Auch in die Schutzgebiete werden Touren organisiert. Zum Beispiel kann man von Bogotá aus den nur eine Autostunde entfernt liegenden Páramo Sumapaz, einen der wichtigsten Wasserspeicher des Landes, besuchen. Er liegt oberhalb der 2500-Meter-Marke inmitten von Hochmooren, die immense Wassermengen aufnehmen und speichern können. Hier entspringen unzählige Flüsse des Landes. 36 dieser meist mit beeindruckender Vegetation umgebenen Wasserspeicher gibt es landesweit. Die Reise zum Páramo Sumapaz war bis zum Friedensschluss mit der Guerillabewegung FARC riskant. Seit November 2016 fahren nun jeden Tag Busse mit Touristen zum Páramo und zurück. Bis zu 1500 Personen sind es täglich, so berichten lokale Tageszeitungen. Sie weisen jedoch auch auf den schädlichen Einfluss der Touristen hin, die Müll hinterlassen, ohne Lizenz Wildtiere jagen und jeglichen Respekt für die Umwelt vermissen lassen.

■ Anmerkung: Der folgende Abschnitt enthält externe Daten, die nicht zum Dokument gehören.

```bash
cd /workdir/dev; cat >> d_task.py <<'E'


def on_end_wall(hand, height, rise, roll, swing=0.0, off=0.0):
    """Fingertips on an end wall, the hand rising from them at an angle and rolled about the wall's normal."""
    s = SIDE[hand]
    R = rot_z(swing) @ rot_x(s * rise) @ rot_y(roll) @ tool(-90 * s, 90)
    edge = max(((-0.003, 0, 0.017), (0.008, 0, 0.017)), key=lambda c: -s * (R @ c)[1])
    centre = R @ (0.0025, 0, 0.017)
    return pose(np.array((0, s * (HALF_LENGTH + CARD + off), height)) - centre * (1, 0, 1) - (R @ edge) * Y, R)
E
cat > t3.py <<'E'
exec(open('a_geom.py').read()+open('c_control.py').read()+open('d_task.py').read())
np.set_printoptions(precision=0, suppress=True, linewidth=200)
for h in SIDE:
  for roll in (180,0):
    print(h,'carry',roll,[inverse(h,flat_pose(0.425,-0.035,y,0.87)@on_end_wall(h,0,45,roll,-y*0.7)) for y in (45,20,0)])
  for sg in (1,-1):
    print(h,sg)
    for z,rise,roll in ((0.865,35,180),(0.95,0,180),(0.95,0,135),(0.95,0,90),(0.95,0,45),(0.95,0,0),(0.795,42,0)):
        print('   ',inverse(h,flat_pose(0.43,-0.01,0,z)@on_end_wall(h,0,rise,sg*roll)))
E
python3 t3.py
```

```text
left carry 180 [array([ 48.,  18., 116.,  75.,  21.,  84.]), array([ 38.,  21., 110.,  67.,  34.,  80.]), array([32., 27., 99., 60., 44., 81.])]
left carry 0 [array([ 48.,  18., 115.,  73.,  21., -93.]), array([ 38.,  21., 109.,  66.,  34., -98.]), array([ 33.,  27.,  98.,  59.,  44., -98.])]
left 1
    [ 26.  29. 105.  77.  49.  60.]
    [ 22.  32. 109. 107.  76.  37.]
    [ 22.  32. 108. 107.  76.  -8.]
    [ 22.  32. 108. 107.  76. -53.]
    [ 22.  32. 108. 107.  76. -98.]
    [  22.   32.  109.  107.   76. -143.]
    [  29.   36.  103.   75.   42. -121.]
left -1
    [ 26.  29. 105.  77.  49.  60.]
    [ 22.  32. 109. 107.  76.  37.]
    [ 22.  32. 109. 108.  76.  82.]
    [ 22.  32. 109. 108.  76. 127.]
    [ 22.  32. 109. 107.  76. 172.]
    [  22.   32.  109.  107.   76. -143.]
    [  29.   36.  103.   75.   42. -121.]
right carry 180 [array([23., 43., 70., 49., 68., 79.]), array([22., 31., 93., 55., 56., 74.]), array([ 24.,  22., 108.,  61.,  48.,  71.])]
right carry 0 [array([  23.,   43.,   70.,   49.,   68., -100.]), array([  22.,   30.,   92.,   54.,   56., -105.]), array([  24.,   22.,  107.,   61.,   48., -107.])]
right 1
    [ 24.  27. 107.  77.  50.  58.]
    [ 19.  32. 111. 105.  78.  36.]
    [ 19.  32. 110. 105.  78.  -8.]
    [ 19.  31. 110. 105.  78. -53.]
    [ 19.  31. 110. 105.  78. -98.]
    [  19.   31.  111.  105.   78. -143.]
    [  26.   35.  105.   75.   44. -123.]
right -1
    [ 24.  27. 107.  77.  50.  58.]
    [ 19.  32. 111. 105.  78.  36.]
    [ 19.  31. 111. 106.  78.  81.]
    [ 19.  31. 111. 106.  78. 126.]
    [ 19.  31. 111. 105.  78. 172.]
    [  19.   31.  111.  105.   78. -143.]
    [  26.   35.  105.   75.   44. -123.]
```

Ein Problem, mit dem sich Tourismusministerin María Claudia Lacouture bisher genauso wenig beschäftigt hat wie mit dem Sextourismus, der nicht nur in den Urlaubszielen an der Karibikküste, sondern auch in Medellín verbreitet ist. Zwar gibt es eine Strategie gegen die sexuelle Ausbeutung von Kindern und Jugendlichen, aber in der Realität drückt die Polizei oft beide Augen zu, kritisiert Héctor Abad. Dies ist die Kehrseite des Touristenbooms, der 2017 schätzungsweise acht Milliarden US-Dollar in die Staatskassen spülte und rund 1,8 Millionen Menschen Arbeit gibt - Tendenz weiter steigend.